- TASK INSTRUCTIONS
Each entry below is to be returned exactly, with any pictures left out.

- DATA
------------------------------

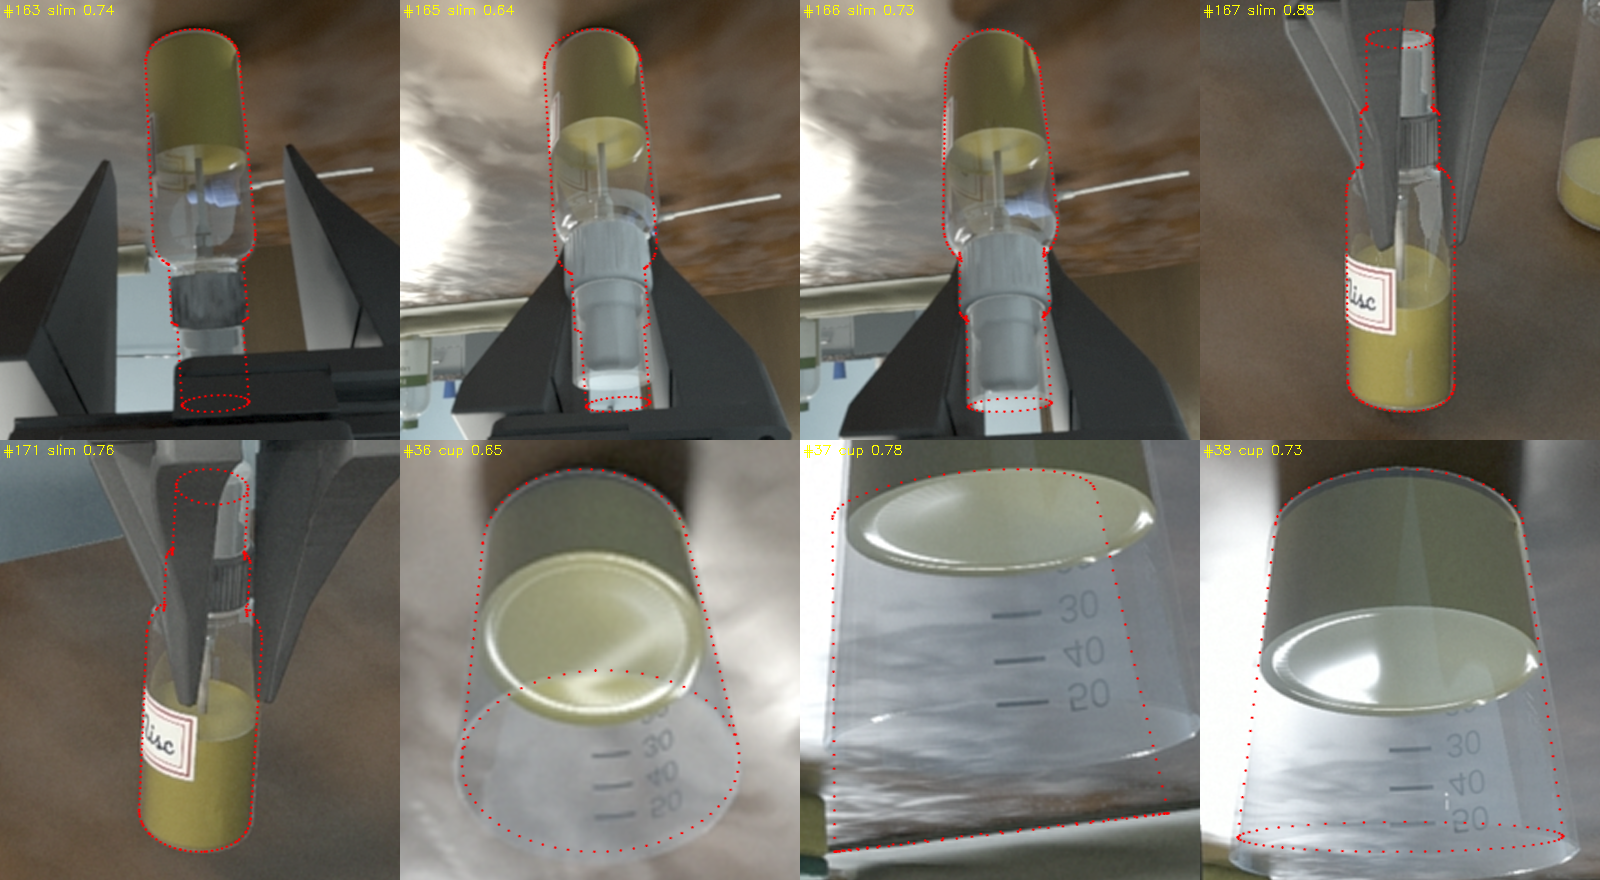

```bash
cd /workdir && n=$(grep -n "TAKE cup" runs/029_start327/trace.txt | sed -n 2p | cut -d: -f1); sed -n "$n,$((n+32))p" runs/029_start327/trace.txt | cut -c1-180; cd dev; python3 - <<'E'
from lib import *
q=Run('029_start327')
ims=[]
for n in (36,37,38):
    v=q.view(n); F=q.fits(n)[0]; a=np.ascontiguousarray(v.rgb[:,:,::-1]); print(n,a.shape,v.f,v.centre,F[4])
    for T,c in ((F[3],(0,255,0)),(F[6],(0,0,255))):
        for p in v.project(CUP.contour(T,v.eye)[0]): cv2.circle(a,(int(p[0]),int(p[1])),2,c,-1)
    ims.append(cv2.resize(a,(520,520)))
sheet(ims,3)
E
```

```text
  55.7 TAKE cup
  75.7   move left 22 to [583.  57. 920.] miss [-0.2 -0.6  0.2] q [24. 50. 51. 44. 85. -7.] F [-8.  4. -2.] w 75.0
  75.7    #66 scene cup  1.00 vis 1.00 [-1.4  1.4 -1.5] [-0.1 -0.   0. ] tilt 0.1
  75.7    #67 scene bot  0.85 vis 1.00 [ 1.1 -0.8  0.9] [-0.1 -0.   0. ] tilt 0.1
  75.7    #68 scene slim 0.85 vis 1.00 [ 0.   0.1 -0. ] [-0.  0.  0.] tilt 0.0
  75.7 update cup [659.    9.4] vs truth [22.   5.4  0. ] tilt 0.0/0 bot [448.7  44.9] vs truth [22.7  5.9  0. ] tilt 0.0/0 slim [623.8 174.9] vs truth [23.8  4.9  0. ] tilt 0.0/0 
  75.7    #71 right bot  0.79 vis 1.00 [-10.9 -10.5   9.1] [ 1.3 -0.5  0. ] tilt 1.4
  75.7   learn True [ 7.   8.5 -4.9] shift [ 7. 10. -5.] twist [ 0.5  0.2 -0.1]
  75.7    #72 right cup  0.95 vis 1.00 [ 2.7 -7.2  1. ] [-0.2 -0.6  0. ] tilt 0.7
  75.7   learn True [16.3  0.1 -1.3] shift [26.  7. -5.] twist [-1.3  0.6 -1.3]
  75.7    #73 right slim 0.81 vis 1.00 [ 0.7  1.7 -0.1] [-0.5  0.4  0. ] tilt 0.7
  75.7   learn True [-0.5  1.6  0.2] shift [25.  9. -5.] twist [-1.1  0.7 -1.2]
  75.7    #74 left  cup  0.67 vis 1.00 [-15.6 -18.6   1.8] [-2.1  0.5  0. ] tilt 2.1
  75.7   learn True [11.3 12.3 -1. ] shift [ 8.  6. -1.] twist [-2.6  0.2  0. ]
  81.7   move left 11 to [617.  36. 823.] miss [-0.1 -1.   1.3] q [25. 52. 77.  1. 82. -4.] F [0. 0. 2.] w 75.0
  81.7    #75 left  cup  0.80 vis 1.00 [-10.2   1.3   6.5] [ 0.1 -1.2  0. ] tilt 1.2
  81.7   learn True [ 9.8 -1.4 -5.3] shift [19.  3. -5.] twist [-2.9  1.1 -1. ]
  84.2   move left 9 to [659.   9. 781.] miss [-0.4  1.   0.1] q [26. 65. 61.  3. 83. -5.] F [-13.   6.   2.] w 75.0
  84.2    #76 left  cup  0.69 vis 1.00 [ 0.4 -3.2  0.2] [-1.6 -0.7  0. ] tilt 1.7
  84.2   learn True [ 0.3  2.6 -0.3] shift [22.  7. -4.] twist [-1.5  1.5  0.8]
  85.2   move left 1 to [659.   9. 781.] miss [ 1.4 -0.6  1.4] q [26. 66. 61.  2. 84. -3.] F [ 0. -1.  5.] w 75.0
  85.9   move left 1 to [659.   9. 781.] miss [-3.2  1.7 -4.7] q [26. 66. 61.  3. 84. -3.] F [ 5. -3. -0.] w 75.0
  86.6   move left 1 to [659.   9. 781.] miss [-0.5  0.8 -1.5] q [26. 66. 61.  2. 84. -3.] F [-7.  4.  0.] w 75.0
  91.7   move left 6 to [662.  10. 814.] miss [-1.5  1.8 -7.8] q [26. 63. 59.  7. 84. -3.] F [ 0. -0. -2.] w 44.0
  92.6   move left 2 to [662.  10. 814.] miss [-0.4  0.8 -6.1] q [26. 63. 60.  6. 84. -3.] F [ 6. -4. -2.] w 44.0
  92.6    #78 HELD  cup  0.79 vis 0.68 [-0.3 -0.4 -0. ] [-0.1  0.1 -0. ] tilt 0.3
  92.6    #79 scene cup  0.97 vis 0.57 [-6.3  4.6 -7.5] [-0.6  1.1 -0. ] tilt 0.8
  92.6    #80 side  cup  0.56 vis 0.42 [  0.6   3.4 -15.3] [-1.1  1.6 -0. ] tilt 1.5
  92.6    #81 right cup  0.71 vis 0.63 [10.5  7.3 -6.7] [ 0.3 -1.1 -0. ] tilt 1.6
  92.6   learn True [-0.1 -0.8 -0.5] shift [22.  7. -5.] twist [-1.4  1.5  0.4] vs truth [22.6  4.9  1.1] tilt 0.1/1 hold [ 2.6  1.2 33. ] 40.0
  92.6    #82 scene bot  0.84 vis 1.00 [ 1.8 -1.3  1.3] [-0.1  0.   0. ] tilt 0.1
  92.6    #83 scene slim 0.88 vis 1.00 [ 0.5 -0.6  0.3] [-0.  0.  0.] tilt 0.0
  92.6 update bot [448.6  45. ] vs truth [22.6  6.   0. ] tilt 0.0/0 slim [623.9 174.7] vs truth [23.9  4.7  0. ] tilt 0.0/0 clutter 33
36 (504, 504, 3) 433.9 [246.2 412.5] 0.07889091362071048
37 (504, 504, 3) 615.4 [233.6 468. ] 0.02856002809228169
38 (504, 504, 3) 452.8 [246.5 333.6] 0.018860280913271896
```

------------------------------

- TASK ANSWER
```bash
cd /workdir && n=$(grep -n "TAKE cup" runs/029_start327/trace.txt | sed -n 2p | cut -d: -f1); sed -n "$n,$((n+32))p" runs/029_start327/trace.txt | cut -c1-180; cd dev; python3 - <<'E'
from lib import *
q=Run('029_start327')
ims=[]
for n in (36,37,38):
    v=q.view(n); F=q.fits(n)[0]; a=np.ascontiguousarray(v.rgb[:,:,::-1]); print(n,a.shape,v.f,v.centre,F[4])
    for T,c in ((F[3],(0,255,0)),(F[6],(0,0,255))):
        for p in v.project(CUP.contour(T,v.eye)[0]): cv2.circle(a,(int(p[0]),int(p[1])),2,c,-1)
    ims.append(cv2.resize(a,(520,520)))
sheet(ims,3)
E
```

```text
  55.7 TAKE cup
  75.7   move left 22 to [583.  57. 920.] miss [-0.2 -0.6  0.2] q [24. 50. 51. 44. 85. -7.] F [-8.  4. -2.] w 75.0
  75.7    #66 scene cup  1.00 vis 1.00 [-1.4  1.4 -1.5] [-0.1 -0.   0. ] tilt 0.1
  75.7    #67 scene bot  0.85 vis 1.00 [ 1.1 -0.8  0.9] [-0.1 -0.   0. ] tilt 0.1
  75.7    #68 scene slim 0.85 vis 1.00 [ 0.   0.1 -0. ] [-0.  0.  0.] tilt 0.0
  75.7 update cup [659.    9.4] vs truth [22.   5.4  0. ] tilt 0.0/0 bot [448.7  44.9] vs truth [22.7  5.9  0. ] tilt 0.0/0 slim [623.8 174.9] vs truth [23.8  4.9  0. ] tilt 0.0/0 
  75.7    #71 right bot  0.79 vis 1.00 [-10.9 -10.5   9.1] [ 1.3 -0.5  0. ] tilt 1.4
  75.7   learn True [ 7.   8.5 -4.9] shift [ 7. 10. -5.] twist [ 0.5  0.2 -0.1]
  75.7    #72 right cup  0.95 vis 1.00 [ 2.7 -7.2  1. ] [-0.2 -0.6  0. ] tilt 0.7
  75.7   learn True [16.3  0.1 -1.3] shift [26.  7. -5.] twist [-1.3  0.6 -1.3]
  75.7    #73 right slim 0.81 vis 1.00 [ 0.7  1.7 -0.1] [-0.5  0.4  0. ] tilt 0.7
  75.7   learn True [-0.5  1.6  0.2] shift [25.  9. -5.] twist [-1.1  0.7 -1.2]
  75.7    #74 left  cup  0.67 vis 1.00 [-15.6 -18.6   1.8] [-2.1  0.5  0. ] tilt 2.1
  75.7   learn True [11.3 12.3 -1. ] shift [ 8.  6. -1.] twist [-2.6  0.2  0. ]
  81.7   move left 11 to [617.  36. 823.] miss [-0.1 -1.   1.3] q [25. 52. 77.  1. 82. -4.] F [0. 0. 2.] w 75.0
  81.7    #75 left  cup  0.80 vis 1.00 [-10.2   1.3   6.5] [ 0.1 -1.2  0. ] tilt 1.2
  81.7   learn True [ 9.8 -1.4 -5.3] shift [19.  3. -5.] twist [-2.9  1.1 -1. ]
  84.2   move left 9 to [659.   9. 781.] miss [-0.4  1.   0.1] q [26. 65. 61.  3. 83. -5.] F [-13.   6.   2.] w 75.0
  84.2    #76 left  cup  0.69 vis 1.00 [ 0.4 -3.2  0.2] [-1.6 -0.7  0. ] tilt 1.7
  84.2   learn True [ 0.3  2.6 -0.3] shift [22.  7. -4.] twist [-1.5  1.5  0.8]
  85.2   move left 1 to [659.   9. 781.] miss [ 1.4 -0.6  1.4] q [26. 66. 61.  2. 84. -3.] F [ 0. -1.  5.] w 75.0
  85.9   move left 1 to [659.   9. 781.] miss [-3.2  1.7 -4.7] q [26. 66. 61.  3. 84. -3.] F [ 5. -3. -0.] w 75.0
  86.6   move left 1 to [659.   9. 781.] miss [-0.5  0.8 -1.5] q [26. 66. 61.  2. 84. -3.] F [-7.  4.  0.] w 75.0
  91.7   move left 6 to [662.  10. 814.] miss [-1.5  1.8 -7.8] q [26. 63. 59.  7. 84. -3.] F [ 0. -0. -2.] w 44.0
  92.6   move left 2 to [662.  10. 814.] miss [-0.4  0.8 -6.1] q [26. 63. 60.  6. 84. -3.] F [ 6. -4. -2.] w 44.0
  92.6    #78 HELD  cup  0.79 vis 0.68 [-0.3 -0.4 -0. ] [-0.1  0.1 -0. ] tilt 0.3
  92.6    #79 scene cup  0.97 vis 0.57 [-6.3  4.6 -7.5] [-0.6  1.1 -0. ] tilt 0.8
  92.6    #80 side  cup  0.56 vis 0.42 [  0.6   3.4 -15.3] [-1.1  1.6 -0. ] tilt 1.5
  92.6    #81 right cup  0.71 vis 0.63 [10.5  7.3 -6.7] [ 0.3 -1.1 -0. ] tilt 1.6
  92.6   learn True [-0.1 -0.8 -0.5] shift [22.  7. -5.] twist [-1.4  1.5  0.4] vs truth [22.6  4.9  1.1] tilt 0.1/1 hold [ 2.6  1.2 33. ] 40.0
  92.6    #82 scene bot  0.84 vis 1.00 [ 1.8 -1.3  1.3] [-0.1  0.   0. ] tilt 0.1
  92.6    #83 scene slim 0.88 vis 1.00 [ 0.5 -0.6  0.3] [-0.  0.  0.] tilt 0.0
  92.6 update bot [448.6  45. ] vs truth [22.6  6.   0. ] tilt 0.0/0 slim [623.9 174.7] vs truth [23.9  4.7  0. ] tilt 0.0/0 clutter 33
36 (504, 504, 3) 433.9 [246.2 412.5] 0.07889091362071048
37 (504, 504, 3) 615.4 [233.6 468. ] 0.02856002809228169
38 (504, 504, 3) 452.8 [246.5 333.6] 0.018860280913271896
```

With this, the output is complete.